International Shia News Agency

What is — and isn’t — ‘terrorism’?

Anam Khan

SHAFAQNA (Shia International News Association)

On October 24, 2014, Jaylen Fryberg shot five students at Marysville-Pilchuck High School in the US state of Washington. On April 16, 2007, a 23-year-old gunman killed 32 people on the Virginia Tech campus. On April 3, 2009, Jiverly Wong killed 13 people at an immigrant centre. On July 12, 2012, James E Holmes walked into a movie theatre in Aurora, Colorado, and killed 12 people. The list of gun attacks in the US is endless, and writing about every single shooting incident, since 1949, would be a draining task.

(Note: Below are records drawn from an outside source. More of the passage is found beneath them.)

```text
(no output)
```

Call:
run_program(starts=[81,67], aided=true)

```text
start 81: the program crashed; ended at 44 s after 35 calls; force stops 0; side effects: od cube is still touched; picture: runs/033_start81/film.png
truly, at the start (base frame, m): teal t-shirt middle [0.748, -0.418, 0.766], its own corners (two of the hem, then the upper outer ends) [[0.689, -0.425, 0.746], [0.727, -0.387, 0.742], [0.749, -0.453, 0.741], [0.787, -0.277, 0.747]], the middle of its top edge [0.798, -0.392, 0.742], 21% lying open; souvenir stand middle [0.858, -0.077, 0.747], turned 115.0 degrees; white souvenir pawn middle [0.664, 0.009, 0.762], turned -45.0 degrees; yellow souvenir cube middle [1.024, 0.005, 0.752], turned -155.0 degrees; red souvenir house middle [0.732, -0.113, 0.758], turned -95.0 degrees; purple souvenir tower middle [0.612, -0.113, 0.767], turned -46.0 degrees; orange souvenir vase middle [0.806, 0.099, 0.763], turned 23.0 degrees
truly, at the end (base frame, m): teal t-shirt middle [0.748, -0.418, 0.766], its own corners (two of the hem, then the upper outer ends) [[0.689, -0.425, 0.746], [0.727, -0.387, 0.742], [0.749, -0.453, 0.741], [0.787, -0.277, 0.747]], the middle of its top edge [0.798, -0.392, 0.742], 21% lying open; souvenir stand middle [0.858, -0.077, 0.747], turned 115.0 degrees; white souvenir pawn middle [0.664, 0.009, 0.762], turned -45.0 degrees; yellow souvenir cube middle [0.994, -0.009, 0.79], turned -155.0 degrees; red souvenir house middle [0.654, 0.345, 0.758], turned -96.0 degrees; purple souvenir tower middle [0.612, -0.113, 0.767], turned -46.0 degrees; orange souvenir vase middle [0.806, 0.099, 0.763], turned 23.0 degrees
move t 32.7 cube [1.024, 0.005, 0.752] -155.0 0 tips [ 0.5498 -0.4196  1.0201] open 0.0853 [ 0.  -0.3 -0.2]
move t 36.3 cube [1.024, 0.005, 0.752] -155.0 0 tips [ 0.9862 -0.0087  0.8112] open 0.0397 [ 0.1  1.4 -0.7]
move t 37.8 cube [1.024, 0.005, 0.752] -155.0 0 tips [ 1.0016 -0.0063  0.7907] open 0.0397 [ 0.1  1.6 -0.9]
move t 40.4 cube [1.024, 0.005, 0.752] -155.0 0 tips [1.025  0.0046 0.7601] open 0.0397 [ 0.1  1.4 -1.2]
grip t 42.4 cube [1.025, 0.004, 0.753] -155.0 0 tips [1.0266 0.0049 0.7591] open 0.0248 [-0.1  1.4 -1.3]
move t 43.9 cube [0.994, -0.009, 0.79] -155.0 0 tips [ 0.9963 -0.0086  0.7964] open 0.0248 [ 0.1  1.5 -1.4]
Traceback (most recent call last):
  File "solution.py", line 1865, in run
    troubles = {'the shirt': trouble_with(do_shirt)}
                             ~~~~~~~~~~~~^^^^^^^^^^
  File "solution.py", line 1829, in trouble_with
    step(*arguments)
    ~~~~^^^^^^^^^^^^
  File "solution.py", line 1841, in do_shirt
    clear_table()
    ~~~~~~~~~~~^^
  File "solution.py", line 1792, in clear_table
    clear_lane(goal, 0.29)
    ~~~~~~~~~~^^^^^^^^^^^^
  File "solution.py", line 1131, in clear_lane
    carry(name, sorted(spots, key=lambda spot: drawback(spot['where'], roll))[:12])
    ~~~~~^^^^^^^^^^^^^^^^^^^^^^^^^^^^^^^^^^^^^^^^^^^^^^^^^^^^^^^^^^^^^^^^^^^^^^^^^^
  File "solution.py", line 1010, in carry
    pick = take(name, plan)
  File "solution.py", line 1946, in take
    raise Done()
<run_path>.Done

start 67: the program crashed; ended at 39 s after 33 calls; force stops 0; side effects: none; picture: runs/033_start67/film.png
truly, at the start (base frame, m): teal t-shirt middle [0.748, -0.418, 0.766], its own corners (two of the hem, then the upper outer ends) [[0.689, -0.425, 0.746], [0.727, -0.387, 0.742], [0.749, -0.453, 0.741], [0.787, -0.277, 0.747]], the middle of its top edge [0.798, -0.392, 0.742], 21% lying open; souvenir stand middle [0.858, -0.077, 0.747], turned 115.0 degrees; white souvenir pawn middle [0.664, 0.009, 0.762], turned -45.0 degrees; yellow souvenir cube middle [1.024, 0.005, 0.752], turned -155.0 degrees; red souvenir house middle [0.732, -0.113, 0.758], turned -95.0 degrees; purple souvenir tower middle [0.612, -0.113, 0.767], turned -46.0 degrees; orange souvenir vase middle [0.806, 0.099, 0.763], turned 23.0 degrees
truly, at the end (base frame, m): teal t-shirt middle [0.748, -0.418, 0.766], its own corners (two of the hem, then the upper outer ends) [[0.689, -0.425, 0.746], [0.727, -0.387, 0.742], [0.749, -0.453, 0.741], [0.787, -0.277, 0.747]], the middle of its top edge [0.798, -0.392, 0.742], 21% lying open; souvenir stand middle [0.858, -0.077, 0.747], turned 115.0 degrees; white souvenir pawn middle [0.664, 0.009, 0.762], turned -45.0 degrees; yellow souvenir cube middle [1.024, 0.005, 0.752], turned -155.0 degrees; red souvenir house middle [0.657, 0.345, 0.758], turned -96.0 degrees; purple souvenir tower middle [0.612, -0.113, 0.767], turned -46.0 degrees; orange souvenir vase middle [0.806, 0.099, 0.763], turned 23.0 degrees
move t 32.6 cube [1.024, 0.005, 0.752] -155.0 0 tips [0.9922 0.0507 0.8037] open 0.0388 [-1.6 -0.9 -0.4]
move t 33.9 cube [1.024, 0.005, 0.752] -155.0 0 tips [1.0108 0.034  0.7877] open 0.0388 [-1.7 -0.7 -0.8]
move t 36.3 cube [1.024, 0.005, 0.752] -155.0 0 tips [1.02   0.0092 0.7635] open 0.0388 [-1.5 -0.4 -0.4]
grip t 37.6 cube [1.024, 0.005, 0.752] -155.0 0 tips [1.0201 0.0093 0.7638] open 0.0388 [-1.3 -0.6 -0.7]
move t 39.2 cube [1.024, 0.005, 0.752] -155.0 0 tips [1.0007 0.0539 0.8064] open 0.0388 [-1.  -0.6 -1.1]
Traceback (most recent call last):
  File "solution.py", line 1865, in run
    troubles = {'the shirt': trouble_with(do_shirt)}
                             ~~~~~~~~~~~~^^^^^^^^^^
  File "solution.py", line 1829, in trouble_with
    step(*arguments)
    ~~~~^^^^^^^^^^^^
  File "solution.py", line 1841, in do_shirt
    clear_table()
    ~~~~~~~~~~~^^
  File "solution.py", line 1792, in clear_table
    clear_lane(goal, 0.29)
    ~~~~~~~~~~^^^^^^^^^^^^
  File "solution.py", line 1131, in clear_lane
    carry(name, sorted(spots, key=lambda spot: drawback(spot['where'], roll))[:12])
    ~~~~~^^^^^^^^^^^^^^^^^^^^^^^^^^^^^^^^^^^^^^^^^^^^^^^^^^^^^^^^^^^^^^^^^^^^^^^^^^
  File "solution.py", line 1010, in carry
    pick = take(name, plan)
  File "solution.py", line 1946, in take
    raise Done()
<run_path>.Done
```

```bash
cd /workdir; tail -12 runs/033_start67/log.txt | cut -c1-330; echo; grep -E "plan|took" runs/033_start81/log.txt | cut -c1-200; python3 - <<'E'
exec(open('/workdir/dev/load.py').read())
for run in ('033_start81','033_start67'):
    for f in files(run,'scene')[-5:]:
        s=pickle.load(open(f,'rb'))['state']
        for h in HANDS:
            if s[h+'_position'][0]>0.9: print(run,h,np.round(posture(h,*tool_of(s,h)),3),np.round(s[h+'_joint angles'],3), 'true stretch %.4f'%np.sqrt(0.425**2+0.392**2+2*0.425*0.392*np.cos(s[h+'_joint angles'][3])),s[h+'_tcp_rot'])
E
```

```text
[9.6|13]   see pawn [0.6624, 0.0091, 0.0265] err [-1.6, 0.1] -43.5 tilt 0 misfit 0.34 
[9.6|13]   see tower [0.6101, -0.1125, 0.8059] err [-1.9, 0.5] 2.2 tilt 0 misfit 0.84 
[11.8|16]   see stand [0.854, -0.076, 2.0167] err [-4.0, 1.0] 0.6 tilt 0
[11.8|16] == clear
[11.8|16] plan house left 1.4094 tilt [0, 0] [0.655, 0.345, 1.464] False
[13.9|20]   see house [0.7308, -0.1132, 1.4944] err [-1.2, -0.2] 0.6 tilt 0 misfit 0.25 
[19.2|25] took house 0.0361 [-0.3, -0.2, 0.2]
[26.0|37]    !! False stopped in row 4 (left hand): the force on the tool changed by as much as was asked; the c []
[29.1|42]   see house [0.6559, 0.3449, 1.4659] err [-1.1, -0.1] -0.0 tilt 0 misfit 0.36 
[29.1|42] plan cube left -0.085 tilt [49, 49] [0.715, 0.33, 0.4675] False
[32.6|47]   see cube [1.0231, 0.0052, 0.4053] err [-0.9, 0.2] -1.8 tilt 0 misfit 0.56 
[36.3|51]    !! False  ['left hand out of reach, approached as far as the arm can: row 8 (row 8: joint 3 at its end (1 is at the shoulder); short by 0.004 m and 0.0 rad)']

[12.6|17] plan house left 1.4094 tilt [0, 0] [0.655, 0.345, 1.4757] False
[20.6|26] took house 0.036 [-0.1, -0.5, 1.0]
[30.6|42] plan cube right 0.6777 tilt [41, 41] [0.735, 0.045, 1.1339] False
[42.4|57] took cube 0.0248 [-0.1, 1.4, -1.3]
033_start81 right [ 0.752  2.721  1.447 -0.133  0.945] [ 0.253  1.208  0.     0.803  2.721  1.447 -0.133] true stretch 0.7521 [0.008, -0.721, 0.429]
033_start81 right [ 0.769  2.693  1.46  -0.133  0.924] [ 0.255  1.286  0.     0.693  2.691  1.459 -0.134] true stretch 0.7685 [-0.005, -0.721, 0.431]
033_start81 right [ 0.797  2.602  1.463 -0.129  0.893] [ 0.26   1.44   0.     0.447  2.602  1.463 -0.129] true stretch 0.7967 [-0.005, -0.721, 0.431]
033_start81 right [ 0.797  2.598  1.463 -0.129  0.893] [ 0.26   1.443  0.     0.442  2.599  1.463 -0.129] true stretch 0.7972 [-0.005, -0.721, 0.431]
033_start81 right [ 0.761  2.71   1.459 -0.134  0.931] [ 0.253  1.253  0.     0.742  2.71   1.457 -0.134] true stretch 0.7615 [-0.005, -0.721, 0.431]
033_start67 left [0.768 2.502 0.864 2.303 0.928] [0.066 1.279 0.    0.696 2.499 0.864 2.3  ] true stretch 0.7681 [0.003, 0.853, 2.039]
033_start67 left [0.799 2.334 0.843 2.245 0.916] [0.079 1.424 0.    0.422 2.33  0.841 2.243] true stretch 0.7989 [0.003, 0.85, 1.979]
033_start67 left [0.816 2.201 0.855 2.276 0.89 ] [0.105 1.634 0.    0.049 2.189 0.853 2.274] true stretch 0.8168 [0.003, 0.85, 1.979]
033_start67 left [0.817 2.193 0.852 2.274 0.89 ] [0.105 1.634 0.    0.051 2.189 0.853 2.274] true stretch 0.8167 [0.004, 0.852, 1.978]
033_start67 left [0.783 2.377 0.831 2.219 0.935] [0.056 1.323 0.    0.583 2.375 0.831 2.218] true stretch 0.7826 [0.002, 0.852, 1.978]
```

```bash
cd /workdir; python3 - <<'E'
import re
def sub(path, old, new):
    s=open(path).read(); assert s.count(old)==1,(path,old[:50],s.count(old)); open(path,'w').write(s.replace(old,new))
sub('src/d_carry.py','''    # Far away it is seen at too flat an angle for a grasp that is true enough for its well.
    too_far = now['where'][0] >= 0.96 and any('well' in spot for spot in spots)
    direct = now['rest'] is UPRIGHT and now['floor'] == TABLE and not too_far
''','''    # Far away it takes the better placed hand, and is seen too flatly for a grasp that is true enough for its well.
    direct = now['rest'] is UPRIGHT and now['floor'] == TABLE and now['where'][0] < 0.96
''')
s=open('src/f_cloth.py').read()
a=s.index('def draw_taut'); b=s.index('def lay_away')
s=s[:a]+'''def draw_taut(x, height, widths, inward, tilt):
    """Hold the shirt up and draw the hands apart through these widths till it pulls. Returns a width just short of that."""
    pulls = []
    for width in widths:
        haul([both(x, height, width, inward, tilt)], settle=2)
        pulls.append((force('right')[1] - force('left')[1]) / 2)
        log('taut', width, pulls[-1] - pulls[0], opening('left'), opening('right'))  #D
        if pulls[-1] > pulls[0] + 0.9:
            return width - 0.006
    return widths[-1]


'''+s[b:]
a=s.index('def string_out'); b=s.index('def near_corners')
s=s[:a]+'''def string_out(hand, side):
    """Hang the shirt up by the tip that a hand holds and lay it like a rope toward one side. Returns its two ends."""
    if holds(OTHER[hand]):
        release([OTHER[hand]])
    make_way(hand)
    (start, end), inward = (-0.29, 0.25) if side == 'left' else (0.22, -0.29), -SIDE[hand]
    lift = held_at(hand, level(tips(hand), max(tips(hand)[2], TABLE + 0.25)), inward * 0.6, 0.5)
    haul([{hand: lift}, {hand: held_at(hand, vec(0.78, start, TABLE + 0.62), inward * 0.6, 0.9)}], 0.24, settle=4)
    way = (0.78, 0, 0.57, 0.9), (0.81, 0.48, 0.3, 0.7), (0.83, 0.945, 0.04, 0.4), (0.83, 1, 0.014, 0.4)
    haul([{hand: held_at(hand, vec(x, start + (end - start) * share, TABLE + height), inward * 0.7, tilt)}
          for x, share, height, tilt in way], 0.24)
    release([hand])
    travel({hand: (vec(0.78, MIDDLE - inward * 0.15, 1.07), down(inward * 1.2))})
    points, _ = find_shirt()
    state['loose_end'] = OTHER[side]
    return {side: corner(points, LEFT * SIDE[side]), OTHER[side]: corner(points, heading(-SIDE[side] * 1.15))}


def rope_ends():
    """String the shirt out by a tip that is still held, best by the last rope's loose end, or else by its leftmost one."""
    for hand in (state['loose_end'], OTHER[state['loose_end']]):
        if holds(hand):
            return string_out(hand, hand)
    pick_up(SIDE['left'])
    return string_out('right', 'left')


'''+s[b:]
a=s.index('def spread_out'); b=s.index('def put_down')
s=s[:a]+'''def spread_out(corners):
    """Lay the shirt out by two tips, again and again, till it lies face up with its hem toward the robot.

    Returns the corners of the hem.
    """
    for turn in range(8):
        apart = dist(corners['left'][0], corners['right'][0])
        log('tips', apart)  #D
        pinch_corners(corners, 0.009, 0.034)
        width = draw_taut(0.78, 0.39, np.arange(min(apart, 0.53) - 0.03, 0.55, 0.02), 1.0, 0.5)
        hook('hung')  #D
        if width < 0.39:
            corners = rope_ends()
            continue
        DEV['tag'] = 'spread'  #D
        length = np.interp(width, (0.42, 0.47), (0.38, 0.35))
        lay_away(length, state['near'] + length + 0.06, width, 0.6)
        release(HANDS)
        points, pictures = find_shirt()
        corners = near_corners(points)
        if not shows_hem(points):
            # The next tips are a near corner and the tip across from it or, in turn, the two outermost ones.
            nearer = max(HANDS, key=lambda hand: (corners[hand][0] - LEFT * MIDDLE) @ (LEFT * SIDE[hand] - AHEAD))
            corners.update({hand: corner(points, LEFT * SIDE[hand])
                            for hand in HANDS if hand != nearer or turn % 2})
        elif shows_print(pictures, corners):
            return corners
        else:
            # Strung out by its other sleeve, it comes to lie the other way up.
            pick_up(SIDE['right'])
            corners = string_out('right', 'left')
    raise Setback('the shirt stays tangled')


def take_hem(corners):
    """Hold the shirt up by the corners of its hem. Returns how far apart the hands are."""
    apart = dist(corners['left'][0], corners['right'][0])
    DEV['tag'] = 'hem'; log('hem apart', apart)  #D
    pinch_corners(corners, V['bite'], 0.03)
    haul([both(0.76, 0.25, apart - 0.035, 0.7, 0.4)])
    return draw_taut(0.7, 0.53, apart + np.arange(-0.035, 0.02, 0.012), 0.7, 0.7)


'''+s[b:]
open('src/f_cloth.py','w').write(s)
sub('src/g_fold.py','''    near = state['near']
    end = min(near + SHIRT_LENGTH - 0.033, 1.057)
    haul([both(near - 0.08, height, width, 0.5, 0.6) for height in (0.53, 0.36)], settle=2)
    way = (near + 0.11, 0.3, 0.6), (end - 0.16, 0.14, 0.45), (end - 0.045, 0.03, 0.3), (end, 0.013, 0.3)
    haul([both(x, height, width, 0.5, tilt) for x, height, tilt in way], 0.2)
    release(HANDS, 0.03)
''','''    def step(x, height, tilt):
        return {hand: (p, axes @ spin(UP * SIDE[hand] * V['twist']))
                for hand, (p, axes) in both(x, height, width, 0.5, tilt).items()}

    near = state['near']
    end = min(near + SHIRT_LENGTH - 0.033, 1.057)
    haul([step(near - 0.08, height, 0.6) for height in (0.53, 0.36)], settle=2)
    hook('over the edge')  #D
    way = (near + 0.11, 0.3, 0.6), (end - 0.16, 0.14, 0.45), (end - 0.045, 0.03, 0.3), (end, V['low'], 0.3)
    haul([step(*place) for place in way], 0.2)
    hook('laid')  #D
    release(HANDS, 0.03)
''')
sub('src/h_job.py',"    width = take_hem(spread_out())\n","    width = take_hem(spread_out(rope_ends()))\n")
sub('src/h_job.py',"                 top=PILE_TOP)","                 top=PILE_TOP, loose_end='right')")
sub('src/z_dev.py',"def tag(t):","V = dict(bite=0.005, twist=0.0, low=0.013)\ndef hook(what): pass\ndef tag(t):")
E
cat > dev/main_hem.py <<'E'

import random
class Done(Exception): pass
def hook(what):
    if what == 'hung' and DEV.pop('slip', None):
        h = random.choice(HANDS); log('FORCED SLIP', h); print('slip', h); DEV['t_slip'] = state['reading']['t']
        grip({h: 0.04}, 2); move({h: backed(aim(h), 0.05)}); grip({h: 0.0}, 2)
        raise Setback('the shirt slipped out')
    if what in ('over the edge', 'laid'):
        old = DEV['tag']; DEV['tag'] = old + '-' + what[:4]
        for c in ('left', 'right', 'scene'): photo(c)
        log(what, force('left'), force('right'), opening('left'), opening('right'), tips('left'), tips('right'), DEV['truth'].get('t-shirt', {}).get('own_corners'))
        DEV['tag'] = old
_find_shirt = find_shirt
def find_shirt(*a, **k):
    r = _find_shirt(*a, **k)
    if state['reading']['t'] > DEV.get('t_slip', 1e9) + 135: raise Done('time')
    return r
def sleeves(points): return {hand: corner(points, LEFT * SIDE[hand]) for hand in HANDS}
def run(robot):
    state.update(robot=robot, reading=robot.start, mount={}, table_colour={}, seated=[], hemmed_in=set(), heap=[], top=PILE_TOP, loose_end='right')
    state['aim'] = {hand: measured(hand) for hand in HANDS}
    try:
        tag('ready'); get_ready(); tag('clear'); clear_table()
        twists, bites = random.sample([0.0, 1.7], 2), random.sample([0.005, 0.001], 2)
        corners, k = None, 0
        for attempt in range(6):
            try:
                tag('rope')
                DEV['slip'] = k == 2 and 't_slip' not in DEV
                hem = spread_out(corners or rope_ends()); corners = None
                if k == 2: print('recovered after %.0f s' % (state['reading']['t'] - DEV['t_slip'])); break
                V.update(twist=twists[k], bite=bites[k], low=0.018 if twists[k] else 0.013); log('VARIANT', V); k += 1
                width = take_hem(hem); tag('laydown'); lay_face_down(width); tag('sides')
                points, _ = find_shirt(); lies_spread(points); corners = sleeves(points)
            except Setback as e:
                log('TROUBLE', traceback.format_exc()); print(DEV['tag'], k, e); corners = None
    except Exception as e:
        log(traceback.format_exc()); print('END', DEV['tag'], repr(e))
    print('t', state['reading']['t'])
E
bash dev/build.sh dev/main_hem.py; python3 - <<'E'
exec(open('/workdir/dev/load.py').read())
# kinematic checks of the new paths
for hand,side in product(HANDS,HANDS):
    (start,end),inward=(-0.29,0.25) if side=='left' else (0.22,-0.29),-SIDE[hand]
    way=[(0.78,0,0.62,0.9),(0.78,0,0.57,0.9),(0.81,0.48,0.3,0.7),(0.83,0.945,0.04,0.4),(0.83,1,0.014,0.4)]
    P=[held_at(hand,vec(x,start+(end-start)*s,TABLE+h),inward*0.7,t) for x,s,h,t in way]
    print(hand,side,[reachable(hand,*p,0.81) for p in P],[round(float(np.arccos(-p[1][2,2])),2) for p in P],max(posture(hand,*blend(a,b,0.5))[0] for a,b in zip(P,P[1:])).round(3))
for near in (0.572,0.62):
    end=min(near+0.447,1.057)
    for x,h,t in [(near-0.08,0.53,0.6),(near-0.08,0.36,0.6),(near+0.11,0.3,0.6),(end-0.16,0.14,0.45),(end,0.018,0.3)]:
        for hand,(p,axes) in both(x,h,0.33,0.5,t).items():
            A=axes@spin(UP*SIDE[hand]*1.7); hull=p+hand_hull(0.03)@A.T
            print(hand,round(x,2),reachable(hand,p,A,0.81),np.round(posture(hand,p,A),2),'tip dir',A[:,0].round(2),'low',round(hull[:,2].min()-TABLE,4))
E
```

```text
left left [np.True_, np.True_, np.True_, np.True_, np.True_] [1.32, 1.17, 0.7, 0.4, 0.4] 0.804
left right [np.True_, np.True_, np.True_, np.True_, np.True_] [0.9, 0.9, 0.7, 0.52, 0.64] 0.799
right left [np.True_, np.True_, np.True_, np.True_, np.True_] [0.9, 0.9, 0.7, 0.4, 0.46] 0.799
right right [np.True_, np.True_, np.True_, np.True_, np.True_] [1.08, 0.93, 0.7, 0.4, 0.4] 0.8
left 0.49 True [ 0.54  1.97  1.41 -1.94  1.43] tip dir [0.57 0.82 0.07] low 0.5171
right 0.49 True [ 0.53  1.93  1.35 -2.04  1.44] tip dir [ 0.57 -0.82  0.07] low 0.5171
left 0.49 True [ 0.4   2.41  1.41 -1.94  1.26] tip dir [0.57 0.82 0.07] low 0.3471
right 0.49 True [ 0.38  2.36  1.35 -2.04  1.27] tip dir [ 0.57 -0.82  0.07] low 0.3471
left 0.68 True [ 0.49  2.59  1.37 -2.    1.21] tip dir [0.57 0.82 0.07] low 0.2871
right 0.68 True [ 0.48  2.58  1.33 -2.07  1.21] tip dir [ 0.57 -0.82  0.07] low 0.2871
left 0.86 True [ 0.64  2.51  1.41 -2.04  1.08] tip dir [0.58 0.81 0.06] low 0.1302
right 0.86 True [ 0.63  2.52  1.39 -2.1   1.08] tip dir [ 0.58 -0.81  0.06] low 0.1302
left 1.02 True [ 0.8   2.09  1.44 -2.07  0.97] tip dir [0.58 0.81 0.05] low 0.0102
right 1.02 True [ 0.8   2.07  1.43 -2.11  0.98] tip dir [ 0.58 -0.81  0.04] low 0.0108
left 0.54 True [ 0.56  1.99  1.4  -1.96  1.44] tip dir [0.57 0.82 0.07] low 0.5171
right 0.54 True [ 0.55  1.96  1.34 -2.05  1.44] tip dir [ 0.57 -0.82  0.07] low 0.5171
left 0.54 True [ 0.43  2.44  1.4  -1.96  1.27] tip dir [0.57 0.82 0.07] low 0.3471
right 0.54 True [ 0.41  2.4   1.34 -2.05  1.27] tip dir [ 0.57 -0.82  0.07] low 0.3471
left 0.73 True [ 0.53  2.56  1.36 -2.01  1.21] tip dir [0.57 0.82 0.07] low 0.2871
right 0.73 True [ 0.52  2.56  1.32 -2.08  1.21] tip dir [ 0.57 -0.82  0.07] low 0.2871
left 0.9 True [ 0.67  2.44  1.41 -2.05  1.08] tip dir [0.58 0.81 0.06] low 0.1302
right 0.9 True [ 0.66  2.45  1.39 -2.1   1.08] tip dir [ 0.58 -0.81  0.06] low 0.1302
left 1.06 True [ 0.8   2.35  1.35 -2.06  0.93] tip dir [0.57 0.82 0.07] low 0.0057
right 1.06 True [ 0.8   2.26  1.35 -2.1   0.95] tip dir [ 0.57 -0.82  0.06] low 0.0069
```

In 2010, 13,186 people reportedly died in terrorist attacks worldwide, whereas 31,672 people lost their lives after falling victim to gun attacks in the US. The contrast between the number of deaths resulting from terror attacks and the number of deaths resulting from gun attacks in 2010 is a startling example of how US government officials have failed to decimate the frequency of gun violence within their own country, while trying to suppress terrorist activity in other parts of the globe.

Boston became the venue for a wide-scale manhunt when Dzhokhar Tsarnaev and his brother, Tamerlan, allegedly killed four people and wounded 100 after detonating a bomb during the April 2013 marathon in the city. People’s limbs were amputated, a child lost his life and the concept of placing a bomb strategically next to the finish line is metaphorically heart wrenching. People who had been running for hours were hanging on to their last bouts of energy, and the finish line was a symbol of their achievement, endurance and hard work. The Boston Marathon bombing was, without a doubt, an act of terror. However, what was the shooting in Newtown, Connecticut’s Sandy Hook Elementary School classified as? How is a gun attack against 26 toddlers not an act of terror? The Sandy Hook shooting was every parent’s greatest nightmare coming to life in its truest form.

Conservative entities in the US vehemently defend the American Constitution’s second amendment, which gives citizens “the right to bear arms”. This constitutional privilege does not consider the mental health or criminal background of potential gun purchasers. Everyone supposedly has a right to defend themselves. In April 2013, a majority of Republican senators and the National Rifle Association (NRA) fiercely opposed President Barack Obama’s attempt to enforce strict background checks on people buying guns. It is ironic how Republicans are simultaneously urging Obama to conduct a prolonged military operation on the ground against the ISIS as a result of the hazardous risk posed by the militant group. The ISIS is, by any standard, a dangerous force. However, there are also many threats that exist within the US today, and these threats are not solely the result of a radical ideology or the ISIS.

The word terrorism means, “the use of violence and threats to intimidate or coerce, especially for political purposes”. Another definition of terrorism is, “the state of fear and submission produced by terrorism or terrorisation”. Fine, terrorism has been referred to as a politically motivated act, but a textbook definition of terrorism should not cause people to discount the state of “fear” or “submission” that people are likely to feel during a gun attack. Any form of violence, whether it is a gun attack or a politically inspired attack, should be considered an act of terror. Cases of unstable mental or emotional health might explain the root cause of these shooting rampages, but the presence of “fear” or “terror” that transpired as a result is indisputable.